Using Landsat TM data to estimate carbon release from burned biomass in an Alaskan spruce forest complex

• Published in: International journal of remote sensing Vol. 21; no. 2; pp. 323 - 338
• Main Authors: Michalek, J. L., French, N. H. F., Kasischke, E. S., Johnson, R. D., Colwell, J. E.
• Format: Journal Article
• Language: English
• Published: Abingdon Taylor & Francis Group 01.01.2000; Taylor and Francis
• Subjects: Applied geophysics; Earth sciences; Earth, ocean, space; Engineering and environment geology. Geothermics; Exact sciences and technology; Internal geophysics; Pollution, environment geology; United States; Alaska; Alaska, United States; Thematic Mapper; mass balance; atmospheric emission; Space remote sensing; Landsat; North America; forests; fires; carbon; imagery; radiometry; boreal zone; high resolution
• ISSN: 0143-1161; 1366-5901
• DOI: 10.1080/014311600210858

Fire disturbance in boreal forests can release carbon to the atmosphere stored in both the aboveground vegetation and the organic soil layer.
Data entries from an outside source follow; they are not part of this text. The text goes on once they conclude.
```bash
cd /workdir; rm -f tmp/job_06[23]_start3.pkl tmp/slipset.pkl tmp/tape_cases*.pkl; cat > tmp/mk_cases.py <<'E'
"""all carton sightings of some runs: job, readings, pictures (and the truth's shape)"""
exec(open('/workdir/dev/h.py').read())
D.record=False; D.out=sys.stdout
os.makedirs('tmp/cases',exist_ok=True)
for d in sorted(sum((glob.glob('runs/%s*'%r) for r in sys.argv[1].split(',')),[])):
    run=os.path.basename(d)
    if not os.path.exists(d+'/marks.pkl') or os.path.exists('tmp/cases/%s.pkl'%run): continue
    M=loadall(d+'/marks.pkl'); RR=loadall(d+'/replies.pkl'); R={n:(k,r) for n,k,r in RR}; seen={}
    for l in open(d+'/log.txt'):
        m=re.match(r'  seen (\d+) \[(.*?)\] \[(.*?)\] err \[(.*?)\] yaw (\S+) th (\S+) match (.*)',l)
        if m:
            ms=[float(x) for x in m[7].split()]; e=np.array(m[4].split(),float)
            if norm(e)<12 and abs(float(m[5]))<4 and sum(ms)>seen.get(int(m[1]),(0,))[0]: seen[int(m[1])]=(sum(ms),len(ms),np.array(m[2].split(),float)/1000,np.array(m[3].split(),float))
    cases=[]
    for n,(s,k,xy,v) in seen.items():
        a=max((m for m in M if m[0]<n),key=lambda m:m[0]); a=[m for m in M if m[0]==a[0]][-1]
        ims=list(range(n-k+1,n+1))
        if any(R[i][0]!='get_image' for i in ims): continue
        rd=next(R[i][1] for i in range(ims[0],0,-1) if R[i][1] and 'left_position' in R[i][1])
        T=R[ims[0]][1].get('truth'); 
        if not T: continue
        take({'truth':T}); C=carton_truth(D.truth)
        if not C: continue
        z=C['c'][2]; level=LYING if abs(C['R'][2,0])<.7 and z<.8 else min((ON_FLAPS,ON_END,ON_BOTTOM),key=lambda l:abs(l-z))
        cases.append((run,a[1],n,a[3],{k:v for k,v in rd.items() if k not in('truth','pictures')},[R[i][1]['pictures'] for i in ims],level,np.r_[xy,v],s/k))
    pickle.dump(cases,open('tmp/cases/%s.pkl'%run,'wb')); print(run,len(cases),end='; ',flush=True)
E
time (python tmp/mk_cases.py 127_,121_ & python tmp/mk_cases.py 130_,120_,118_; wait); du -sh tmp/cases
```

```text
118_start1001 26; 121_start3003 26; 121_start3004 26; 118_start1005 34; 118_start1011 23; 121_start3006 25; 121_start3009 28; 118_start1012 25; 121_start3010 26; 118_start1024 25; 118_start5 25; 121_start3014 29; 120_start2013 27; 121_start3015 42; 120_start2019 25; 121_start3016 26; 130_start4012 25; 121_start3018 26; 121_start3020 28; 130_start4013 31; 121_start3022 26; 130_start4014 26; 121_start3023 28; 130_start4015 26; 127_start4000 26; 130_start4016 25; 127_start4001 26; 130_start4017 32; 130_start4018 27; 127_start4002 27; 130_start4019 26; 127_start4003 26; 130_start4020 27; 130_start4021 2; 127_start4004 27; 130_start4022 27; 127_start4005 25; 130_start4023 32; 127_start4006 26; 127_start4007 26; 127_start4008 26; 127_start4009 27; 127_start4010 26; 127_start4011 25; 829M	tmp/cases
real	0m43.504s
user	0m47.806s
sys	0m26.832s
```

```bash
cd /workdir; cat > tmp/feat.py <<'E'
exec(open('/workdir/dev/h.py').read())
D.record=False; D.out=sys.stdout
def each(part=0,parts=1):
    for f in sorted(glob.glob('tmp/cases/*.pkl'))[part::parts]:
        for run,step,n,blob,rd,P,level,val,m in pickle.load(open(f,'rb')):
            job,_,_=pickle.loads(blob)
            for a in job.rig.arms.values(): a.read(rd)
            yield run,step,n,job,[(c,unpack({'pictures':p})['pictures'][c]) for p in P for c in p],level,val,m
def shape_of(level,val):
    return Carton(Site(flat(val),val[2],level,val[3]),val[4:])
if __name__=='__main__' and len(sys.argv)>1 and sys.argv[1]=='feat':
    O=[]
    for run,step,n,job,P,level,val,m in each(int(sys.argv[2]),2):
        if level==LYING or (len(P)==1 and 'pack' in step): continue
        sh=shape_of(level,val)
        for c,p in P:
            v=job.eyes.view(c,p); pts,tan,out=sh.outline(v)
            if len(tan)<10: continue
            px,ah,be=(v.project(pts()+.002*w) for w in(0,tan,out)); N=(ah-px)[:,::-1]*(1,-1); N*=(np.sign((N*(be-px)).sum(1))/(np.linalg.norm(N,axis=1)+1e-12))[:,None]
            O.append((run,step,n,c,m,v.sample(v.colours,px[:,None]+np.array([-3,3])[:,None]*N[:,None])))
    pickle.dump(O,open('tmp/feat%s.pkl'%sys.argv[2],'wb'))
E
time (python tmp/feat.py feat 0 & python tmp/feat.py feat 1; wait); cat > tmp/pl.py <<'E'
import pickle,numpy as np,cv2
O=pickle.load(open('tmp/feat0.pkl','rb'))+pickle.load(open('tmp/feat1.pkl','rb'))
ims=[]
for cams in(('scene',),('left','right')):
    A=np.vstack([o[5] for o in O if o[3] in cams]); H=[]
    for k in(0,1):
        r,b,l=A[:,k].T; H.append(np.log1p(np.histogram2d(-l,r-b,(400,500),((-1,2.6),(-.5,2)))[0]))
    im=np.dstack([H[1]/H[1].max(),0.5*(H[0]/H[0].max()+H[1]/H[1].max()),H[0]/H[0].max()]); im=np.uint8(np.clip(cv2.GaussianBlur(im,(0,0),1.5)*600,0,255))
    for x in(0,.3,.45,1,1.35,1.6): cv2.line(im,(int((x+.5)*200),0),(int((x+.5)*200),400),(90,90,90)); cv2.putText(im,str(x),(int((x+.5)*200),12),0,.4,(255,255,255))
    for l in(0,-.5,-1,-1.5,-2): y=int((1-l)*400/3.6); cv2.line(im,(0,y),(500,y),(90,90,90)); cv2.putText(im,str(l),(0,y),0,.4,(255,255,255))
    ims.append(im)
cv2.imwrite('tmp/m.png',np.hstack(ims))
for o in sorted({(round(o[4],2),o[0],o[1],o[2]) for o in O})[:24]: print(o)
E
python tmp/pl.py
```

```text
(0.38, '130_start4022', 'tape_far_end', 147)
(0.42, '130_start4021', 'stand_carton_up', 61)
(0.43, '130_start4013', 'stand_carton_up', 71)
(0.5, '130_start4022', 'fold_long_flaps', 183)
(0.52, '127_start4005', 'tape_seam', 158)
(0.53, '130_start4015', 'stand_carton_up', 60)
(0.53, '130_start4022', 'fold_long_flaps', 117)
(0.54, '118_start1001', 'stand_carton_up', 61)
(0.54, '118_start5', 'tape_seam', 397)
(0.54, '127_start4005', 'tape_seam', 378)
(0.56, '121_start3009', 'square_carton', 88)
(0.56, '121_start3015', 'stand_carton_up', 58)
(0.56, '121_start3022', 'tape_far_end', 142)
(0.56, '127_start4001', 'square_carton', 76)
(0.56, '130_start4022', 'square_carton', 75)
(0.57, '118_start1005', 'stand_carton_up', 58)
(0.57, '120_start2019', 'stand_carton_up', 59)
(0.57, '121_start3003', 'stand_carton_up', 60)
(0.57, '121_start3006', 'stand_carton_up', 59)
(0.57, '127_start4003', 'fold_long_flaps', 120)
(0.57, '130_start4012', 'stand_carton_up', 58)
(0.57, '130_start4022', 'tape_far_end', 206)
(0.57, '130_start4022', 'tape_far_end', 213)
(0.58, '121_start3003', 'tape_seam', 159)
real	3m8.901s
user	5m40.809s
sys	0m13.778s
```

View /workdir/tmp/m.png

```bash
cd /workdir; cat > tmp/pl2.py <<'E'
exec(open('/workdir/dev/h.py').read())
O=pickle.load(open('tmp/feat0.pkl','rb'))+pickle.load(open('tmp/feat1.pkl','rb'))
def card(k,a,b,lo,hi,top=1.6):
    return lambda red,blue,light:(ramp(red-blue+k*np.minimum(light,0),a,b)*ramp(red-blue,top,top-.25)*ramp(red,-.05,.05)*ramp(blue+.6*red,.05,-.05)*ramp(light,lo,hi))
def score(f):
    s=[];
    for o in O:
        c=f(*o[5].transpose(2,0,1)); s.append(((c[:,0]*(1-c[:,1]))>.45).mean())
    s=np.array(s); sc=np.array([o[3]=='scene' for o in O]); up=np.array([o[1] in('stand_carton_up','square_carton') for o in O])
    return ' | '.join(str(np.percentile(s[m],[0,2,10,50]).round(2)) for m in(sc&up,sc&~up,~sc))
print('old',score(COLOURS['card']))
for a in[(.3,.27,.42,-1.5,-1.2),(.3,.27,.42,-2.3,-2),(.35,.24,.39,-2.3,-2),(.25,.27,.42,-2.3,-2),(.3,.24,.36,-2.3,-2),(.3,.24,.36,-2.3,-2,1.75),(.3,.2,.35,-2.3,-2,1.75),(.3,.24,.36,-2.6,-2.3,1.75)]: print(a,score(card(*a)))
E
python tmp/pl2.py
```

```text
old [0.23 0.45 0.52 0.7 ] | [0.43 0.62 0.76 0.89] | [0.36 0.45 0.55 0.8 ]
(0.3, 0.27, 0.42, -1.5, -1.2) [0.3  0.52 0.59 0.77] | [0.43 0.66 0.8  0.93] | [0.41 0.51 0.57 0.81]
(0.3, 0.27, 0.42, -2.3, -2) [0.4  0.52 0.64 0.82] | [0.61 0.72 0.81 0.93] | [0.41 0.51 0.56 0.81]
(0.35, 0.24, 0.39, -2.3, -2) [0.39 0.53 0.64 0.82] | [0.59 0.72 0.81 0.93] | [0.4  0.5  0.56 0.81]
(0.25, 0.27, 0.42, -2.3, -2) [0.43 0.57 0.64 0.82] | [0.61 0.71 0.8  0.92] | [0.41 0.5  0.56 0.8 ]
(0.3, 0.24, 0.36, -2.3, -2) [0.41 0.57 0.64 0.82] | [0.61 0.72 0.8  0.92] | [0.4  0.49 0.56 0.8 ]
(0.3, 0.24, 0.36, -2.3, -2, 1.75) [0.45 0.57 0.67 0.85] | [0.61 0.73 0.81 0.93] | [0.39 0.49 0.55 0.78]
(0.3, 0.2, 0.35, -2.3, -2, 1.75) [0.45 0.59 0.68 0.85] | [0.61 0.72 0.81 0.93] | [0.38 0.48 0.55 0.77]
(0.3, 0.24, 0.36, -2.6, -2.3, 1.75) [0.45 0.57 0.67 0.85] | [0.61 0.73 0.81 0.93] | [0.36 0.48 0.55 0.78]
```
Estimating pyrogenic emissions of carbon released during biomass burning in these forests is useful for understanding and estimating global carbon budgets. In this work, we have developed a method to estimate carbon efflux for the burned black spruce in an Alaskan forest by combining information derived from Landsat Thematic Mapper (TM) data and field measurements. We have used the spatial and spectral information of TM data to identify and measure two important factors: pre-burn black spruce density and burn severity. Field measurements provided estimates of aboveground and ground layer carbon per unit area for the pre-burn Landsat spectral classes, and percentage of carbon consumed for the post-burn Landsat spectral classes. Carbon release estimates for the burned black spruce were computed using field data and the co-occurrence of the pre-burn and post-burn spectral classes. The estimated carbon released was 39.9tha-1, which is 57% greater than an estimate computed using AVHRR data and estimates of pre-burn biomass and carbon fractions consumed that were not site specific or spatially varying. We conclude that the spectral bands and spatial resolution of Landsat TM data provide the potential for improved estimates of pyrogenic carbon efflux relative to the coarser spectral and spatial resolution of other multispectral sensors.